The social studies department at LT has partnered with the League of Women Voters of LaGrange (LWV) in order to make the mock election as realistic as possible, Houston said. For example, the Cook County Election Operations Center is providing actual sample ballots and voting booths, LWV Voter Services chair Melissa Liebs said.

“One of the missions of the League of Women Voters is to educate and empower voters,” Liebs said. “It is important to show voters how easy and necessary it is to vote.”

Mock elections are meant to increase active student participation in government affairs, Houston and Liebs said.

“A mock election is a critical tool used to increase the probability of getting voters to the polls by demystifying the voting process,” Liebs said. “Democracy will not work [with a] low voter turnout. [A mock election] is a tool used to increase voter turnout; that is why the LWV and LT feel mock elections are important.”
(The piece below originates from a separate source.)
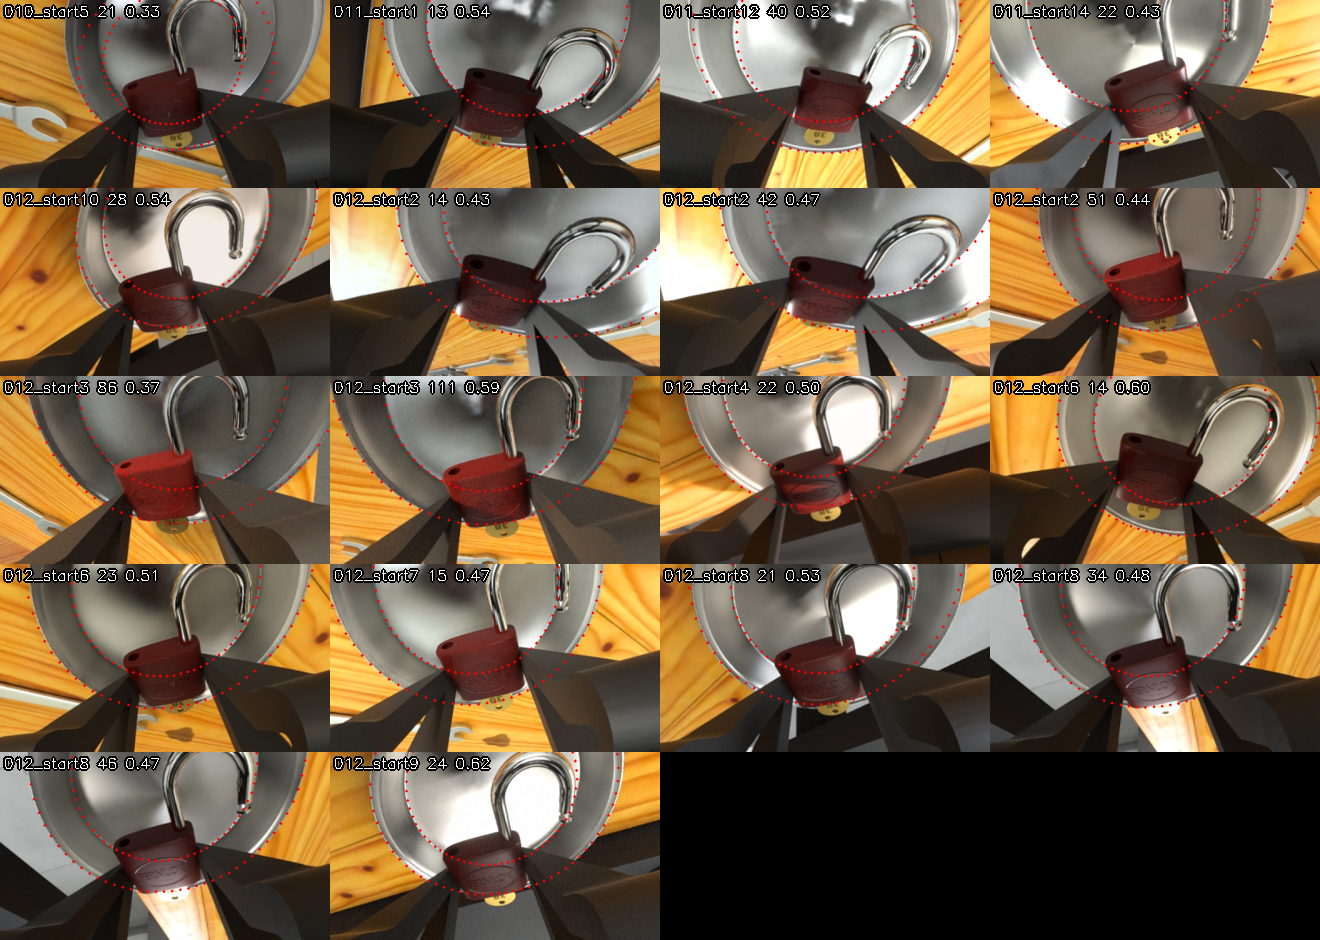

After all votes have been cast, they will be counted by hand because of the lack of an electronic scanner. Thus, the final tally will be announced either at the end of the day or later, depending on the number of student voters that participate, Houston said.

Students will not be voting on the various state representatives and state senators up for election as those races pertain to specific counties in which not all LT students live.

“I think high school students have a lot to offer, so I think educating them about elections and making it more likely that they’ll participate benefits them and society,” Houston said. “I think their voices are very important and valuable.”